2016 Aralık ayında, Cumhurbaşkanlığı sarayında düzenlenen ödül töreninde, bilim insanı ve yazar Sayın Alev ALATLI tarihi bir konuşma yaptı. Alatlı’nın konuşmasından bazı bölümler:
“Asıl olan hakkın helal edilmiş olmasıdır, helalleşmek olmalıdır. Helalleşmek mahkemede dava kazanmaktan daha üstün olmalıdır. Çünkü her yasal olan helal değildir.”
“Birisinin borcunu geri ödeyememesi nedeniyle el konulan konutunun haraç mezat satılması yasal olabilir, ama onu satın alman helal değildir”
“İmar ruhsatı alan bir müteahhit şehrin ufkuna tecavüz ederken yasal olarak suçsuzdur ama yaptığı iş helal değildir.”
“Yeni ve çok daha ucuz bir enerji türünün pazara girmesini engellemek üzere üretim haklarını satın alan ve sümen altı eden bir petrol şirketi yasal olarak suçsuzdur ancak yaptığı iş helal değildir.”
“Raf ömrünü uzatmak için ekmeğin içine kanserojen madde koyan fırıncının yaptığı, formülü ambalajın içine koyduğu sürece yasal ancak helal değildir.”
“21. yüzyılın en yaman toplum projesi helal olanı yasal olanla örtüştürmek olsa gerek.”
“Kadim değerlerle rabıtası zedelenen özgürlüklerin şerden yana bükülmelerini önlemenin yollarını bulmak zorundayız.”
“Yasaların tanıdığı haklardan insanlık veya Allah adına feragat etmenin garipsenmediği bir yeni düzen getirmek zorundayız.”

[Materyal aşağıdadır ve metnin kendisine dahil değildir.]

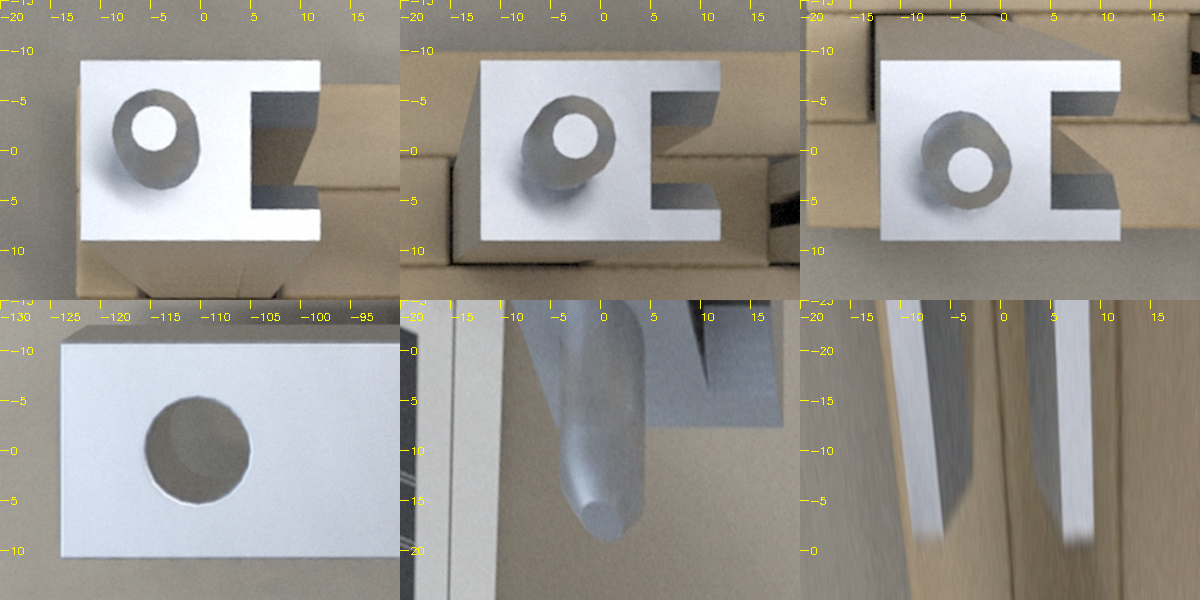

“Tarihin bize öğrettiği önemli bir şey var: İster en mükemmel yönetim sistemini ister ekonomik kalkınmayı gerçekleştirmiş olsun, Bir medeniyetin sevgi ve nefis terbiyesi dumura uğramış, manevi enerjisi tükenmiş ise o medeniyeti; ne Birleşmiş Milletler tüzüğü ne Helsinki beyannamesi ne AİHM mevzuatı nede en üstün silahlar kurtarabilir.”
Kıymetli okurlarım, bu yazı yaklaşık 5 dakikalık bir video konuşmasından alıntı. Konuşmanın tamamını dinleme fırsatım olmadı. Ancak bu kadarı da fazlasıyla yeterli bence.
Etrafıma bakınca haramın veya ahlaksızlığın gövdeyi götürdüğünü görüyorum. Yukarıdaki tespitler çerçevesinde başka bir sürü örnek verilebilir. Bu örneklerin bir kısmı direk helal olmayan, bir kısmı da şüpheli durumda olup eninde sonunda harama götürür.
Bana göre sokaktan gelenle kartvizitle gelen arasında gözetilen her fark şüpheli konumundadır.
Bunu yapanların iflahı mümkün değil, hoş 750 bin Ordu’ludan tek tek helallik alma şansları yok, bu harama bulaşmış olanların böyle bir derdi de olmaz zaten.
Üzüldüğüm tarafı, bu ahlaksız takımının bu soytarılığı çocuklarına bulaştırıyor olmasıdır. Çünkü çocuklarımız özünde masumdur.